Lithopedion: como o fenômeno ‘bebê de pedra’ se forma dentro do corpo
Por Michelle Starr, Science Alert
O corpo humano é uma coisa estranha e maravilhosa. Também é macio, mole e vulnerável a todos os tipos de ameaças, tanto de fora quanto de dentro do corpo.
Uma estratégia de proteção extremamente rara surge em resposta a um conjunto de circunstâncias muito incomuns e também infelizes.
De vez em quando, um óvulo humano fertilizado começa a se transformar em um feto fora do útero, dentro da cavidade abdominal da mãe. Conhecida como gravidez abdominal, é muito perigosa e potencialmente fatal.
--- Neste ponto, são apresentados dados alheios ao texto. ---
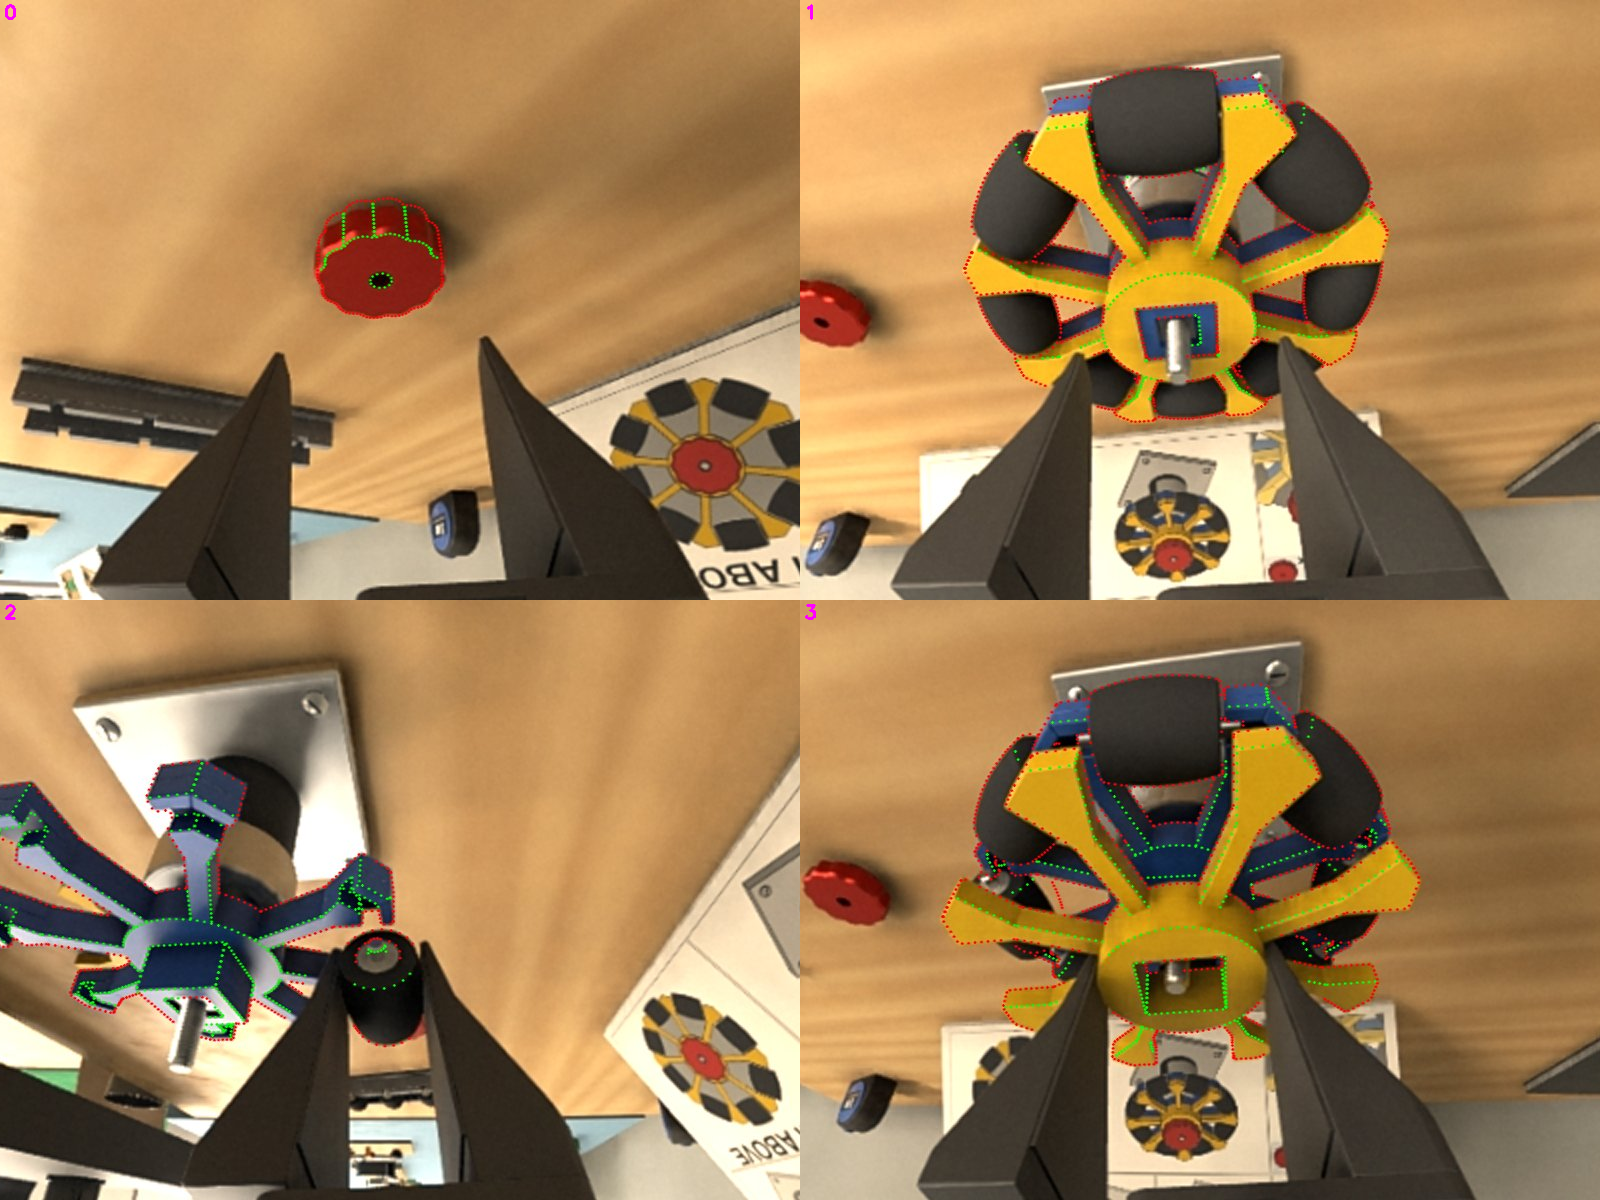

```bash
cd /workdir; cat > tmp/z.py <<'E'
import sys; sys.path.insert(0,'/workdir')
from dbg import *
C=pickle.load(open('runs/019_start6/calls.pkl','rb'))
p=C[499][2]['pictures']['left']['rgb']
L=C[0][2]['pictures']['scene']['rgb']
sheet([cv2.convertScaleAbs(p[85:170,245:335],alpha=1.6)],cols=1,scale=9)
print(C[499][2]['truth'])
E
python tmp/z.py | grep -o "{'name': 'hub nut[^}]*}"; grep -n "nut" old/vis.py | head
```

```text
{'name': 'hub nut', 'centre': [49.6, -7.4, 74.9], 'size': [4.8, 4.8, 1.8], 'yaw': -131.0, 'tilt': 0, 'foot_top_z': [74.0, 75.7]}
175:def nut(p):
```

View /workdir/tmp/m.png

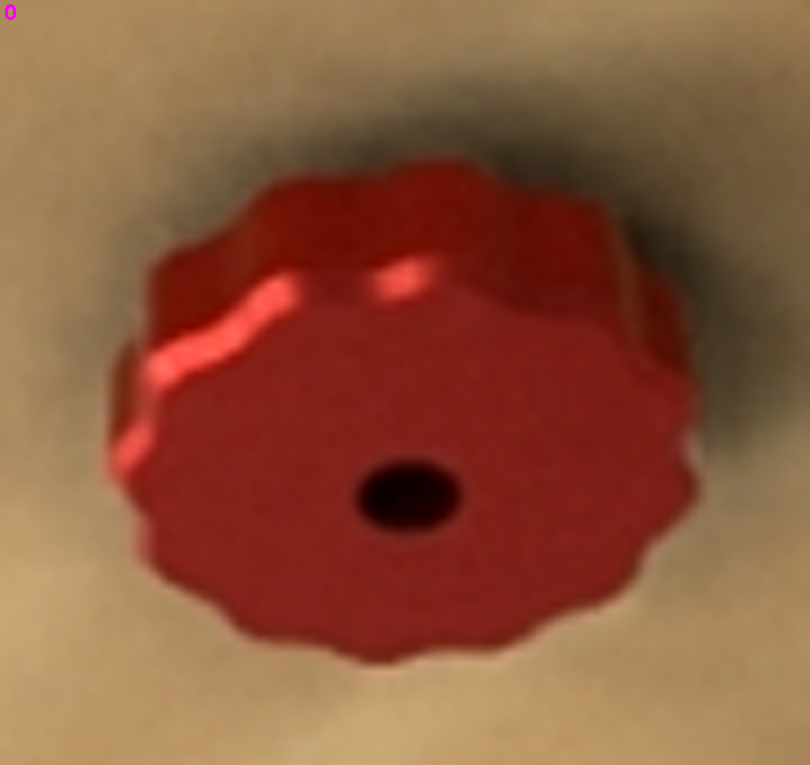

Em uma porcentagem muito pequena de gestações abdominais, o corpo é capaz de se proteger quando o feto morre – transformando o feto em “pedra”.
Na verdade, não é pedra, mas metal. O corpo da mãe permeia o feto com o mineral metálico cálcio, um dos principais componentes dos ossos, em um processo conhecido como calcificação. Isso coloca o feto em quarentena com segurança do próprio corpo da mãe e, assim, protege-o da sepse.
O termo oficial para esse feto calcificado é lithopedion – do grego antigo para ‘bebê de pedra’ – e o fenômeno é tão raro, pelo menos em termos de descoberta, que só foi documentado algumas centenas de vezes ao longo da história humana.
O que o torna particularmente notável é que, na maioria das vezes, o bebê de pedra pode permanecer indetectável no corpo da mãe por anos – até décadas, permanecendo desconhecido até bem depois da menopausa ou, em alguns casos, da morte.
A mãe pode até gestar e dar à luz outros bebês, completamente inconsciente dos restos fetais incrustados de cálcio.
Acredita-se que uma litopédio ocorra em 1,5 a 1,8% das gestações abdominais, mas nem de longe isso está documentado.
A gravidez abdominal é uma forma de gravidez ectópica, na qual o embrião fertilizado se implanta fora do útero. A forma mais comum de gravidez ectópica ocorre na trompa de Falópio, mas o ovário ou o colo do útero também são locais conhecidos.
Aproximadamente 2% de todas as gestações são ectópicas; destes, estima-se que 0,6 a 4 por cento sejam abdominais. Embora sejam perigosos e o feto geralmente não sobreviva, uma gravidez abdominal pode, em casos raros, dar à luz um bebê vivo, geralmente prematuramente.
Um estudo de 2023 estima que 208 milhões de gestações ocorrem em todo o mundo todos os anos. Com base nesse número e nas estimativas mais baixas para as taxas de gravidez abdominal e lithopedions, 374 gestações devem resultar em um ‘bebê de pedra’ anualmente.
De acordo com um artigo de 2019, menos de 300 litopédios foram documentados ao longo de 400 anos de história humana.
Pode haver casos que não sejam detectados. Vários litopédios foram encontrados em cemitérios antigos, com o caso mais antigo conhecido datando de 1100 a.C.
De acordo com uma revisão do fenômeno de 1949, na qual 128 casos foram analisados, a idade média em que uma mãe é descoberta abrigando um litopédio é de 55 anos.
Em 1996, um relato de caso detalhou a descoberta de um litopédio em uma paciente de 85 anos que havia dado à luz com sucesso quatro outros bebês antes do que seus médicos descreveram como “um aborto incompleto” aos 41 anos e passou a viver por décadas sem saber que partes do feto permaneciam em seu abdômen.
Um relato de caso de 2000 detalhou o fenômeno em um paciente de 80 anos. Um relato de caso publicado em 2014 descreve um litopédio em uma paciente de 77 anos que acreditava nunca ter engravidado. E um relato de caso de 2016 documentou o caso de um litopédio em uma mulher falecida de 87 anos durante uma autópsia post-mortem.
Graças ao aumento dos padrões de atendimento ginecológico e obstétrico, os especialistas acreditam que o fenômeno está se tornando ainda mais raro. As gestações abdominais são mais propensas a serem detectadas precocemente e tratadas antes que o feto se desenvolva a ponto de calcificação.